Nothing is ever quite certain in life. Plans change. What you thought would be the greatest moment of your life can pale. What should have been drab might turn out to be stellar.
Before I met my husband, I thought I lived a spontaneous life. Back then I was living out of the back of my truck in the summer and dirt-bagging at my parent’s cabin at Crystal Mountain in winter. I didn’t earn much, but I didn’t need much. I was always ready at a moment’s notice for whatever adventure came my way.
Or so I thought.
After spending time with John–when I knew I might be falling in love with him–it was his spontaneity that most intrigued me. John lived like a man on a mission. He knew he would need a liver transplant someday. He figured it would be hard, and maybe he wouldn’t live through it. So he took every single moment and stretched, folded and rearranged it to its fullest.

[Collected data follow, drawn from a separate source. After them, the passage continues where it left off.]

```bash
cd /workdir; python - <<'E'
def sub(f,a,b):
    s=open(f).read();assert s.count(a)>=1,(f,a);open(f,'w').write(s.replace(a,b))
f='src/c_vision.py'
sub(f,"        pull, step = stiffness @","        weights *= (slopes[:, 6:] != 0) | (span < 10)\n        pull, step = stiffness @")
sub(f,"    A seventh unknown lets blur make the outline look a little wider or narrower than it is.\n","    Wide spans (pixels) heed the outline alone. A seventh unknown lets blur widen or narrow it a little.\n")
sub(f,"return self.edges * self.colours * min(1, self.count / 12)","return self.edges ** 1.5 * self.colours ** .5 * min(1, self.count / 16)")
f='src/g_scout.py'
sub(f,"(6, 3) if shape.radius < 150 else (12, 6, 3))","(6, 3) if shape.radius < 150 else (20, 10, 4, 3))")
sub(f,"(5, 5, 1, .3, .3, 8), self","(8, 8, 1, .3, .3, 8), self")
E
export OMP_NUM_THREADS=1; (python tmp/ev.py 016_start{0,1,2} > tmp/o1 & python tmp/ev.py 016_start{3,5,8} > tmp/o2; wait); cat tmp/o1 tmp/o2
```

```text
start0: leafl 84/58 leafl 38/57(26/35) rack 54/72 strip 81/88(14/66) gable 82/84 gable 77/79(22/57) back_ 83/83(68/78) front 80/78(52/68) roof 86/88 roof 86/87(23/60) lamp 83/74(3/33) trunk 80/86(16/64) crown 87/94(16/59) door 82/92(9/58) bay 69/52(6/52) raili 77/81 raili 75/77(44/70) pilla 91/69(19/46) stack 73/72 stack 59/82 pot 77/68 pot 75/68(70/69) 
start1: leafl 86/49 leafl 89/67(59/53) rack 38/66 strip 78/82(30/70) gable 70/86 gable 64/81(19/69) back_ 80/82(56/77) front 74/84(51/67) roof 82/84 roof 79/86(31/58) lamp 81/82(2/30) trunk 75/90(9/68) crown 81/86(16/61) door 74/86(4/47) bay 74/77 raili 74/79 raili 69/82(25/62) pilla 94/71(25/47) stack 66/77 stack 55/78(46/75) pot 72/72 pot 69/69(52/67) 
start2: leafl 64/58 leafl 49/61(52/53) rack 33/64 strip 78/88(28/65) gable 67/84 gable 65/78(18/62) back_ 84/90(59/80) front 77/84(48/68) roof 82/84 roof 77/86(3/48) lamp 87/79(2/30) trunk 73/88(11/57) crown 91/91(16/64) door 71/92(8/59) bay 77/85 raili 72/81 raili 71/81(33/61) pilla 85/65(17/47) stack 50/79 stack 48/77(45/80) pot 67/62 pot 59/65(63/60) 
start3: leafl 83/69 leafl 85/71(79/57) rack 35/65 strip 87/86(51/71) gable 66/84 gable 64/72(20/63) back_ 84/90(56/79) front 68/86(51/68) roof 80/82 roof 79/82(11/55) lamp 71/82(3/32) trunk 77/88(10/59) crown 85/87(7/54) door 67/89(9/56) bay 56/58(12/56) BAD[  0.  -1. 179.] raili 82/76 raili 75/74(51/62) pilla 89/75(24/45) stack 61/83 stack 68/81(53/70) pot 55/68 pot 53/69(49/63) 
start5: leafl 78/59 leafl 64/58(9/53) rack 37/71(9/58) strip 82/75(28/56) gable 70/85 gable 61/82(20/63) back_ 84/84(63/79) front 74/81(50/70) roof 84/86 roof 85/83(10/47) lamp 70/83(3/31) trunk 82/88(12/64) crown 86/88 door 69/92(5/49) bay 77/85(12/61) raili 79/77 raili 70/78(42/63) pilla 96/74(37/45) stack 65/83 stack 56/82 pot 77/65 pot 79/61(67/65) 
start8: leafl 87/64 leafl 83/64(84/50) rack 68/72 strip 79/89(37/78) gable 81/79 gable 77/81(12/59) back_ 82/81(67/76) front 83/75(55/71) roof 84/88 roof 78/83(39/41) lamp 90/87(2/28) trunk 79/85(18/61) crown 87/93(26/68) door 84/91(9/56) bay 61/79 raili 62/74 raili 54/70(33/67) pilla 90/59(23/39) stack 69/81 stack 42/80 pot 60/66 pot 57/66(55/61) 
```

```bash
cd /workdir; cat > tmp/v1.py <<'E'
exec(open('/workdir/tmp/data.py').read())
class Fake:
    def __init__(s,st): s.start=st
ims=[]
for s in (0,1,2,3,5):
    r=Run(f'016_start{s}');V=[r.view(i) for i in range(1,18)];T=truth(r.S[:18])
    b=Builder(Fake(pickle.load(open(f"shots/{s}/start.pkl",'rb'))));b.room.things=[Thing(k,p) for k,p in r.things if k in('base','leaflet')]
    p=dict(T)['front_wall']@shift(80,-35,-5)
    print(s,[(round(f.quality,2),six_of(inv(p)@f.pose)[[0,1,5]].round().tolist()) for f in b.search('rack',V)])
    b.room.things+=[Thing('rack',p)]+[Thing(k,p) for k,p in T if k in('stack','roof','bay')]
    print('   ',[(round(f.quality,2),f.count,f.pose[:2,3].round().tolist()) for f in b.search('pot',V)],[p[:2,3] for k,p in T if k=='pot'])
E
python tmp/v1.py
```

We could all learn a lot from John. Not a single moment is wasted on this man.
When he first got sick, we expected to go to the Mayo Clinic for a few days and return home to await the transplant. Boy were we ever naive. We had no idea the challenge that lay ahead. The night after his first endoscopy, when I cancelled our flight home and prepared to hunker down near the eye of the storm, it was late in the day when I changed hotels.
We’d been staying at a place near the clinic–somewhere close to his doctor’s office, where we could make the daily appointment rounds as we joined the queue for organ donation and figured out the system. But something went wrong during that endoscopy.
He woke up, but didn’t rally. Where was my strong John? We had a flight to catch. We had a life to continue living back at home. And here he was, sick and hurting and telling me he wanted to stay in the hospital that night where they could look after him. He was transferred to the hospital by ambulance while I went to the hotel to check out and take a taxi to a place near him.
As I stood in the elevator, pushing two suitcases and wondering how he was doing back in his hospital room as I frantically changed our flight and hotel arrangements, another woman joined me on the next floor. She glanced at my bags, then at her watch. It was 6pm. She smiled. “It’s late to be checking out,” she said. She was trying to be nice.
I felt a sword in my throat. I knew that if I looked at her I would cry. If I even glanced in her general direction I would break down. This was all too soon. John and I had only been married a year. This liver transplant thing wasn’t supposed to happen yet. We needed a few good years. Our adventures had only started. I tried not to look at this woman, her shiny face a picture of Midwest kindness.
I lifted my chin slightly, my eyebrows making strident arches above my bloodshot eyes, and said, “change of plans.” But I wasn’t as brave and strong as I’d like to pretend I was. My voice wavered. My chest heaved. She knew enough to say she was sorry and to help me stare down the lighted buttons above the door.
As I exited that elevator and headed towards the taxi cabs waiting to transport loved ones with downcast eyes, the earth shifted below my feet. My plans had changed. Our plans. Things would never be the same.
And so when John texted me today to tell me that he’d changed plans and would indeed be joining me in Big Sky for a few days, I was thrilled. I’m here in Big Sky on my book tour and had planned on returning home tomorrow. But not so. My spontaneous husband is now joining me here.
That is the miracle: that my husband is still alive and that we are still being spontaneous. When I say that I’m grateful for every single day I have with him, I’m not kidding. I really am.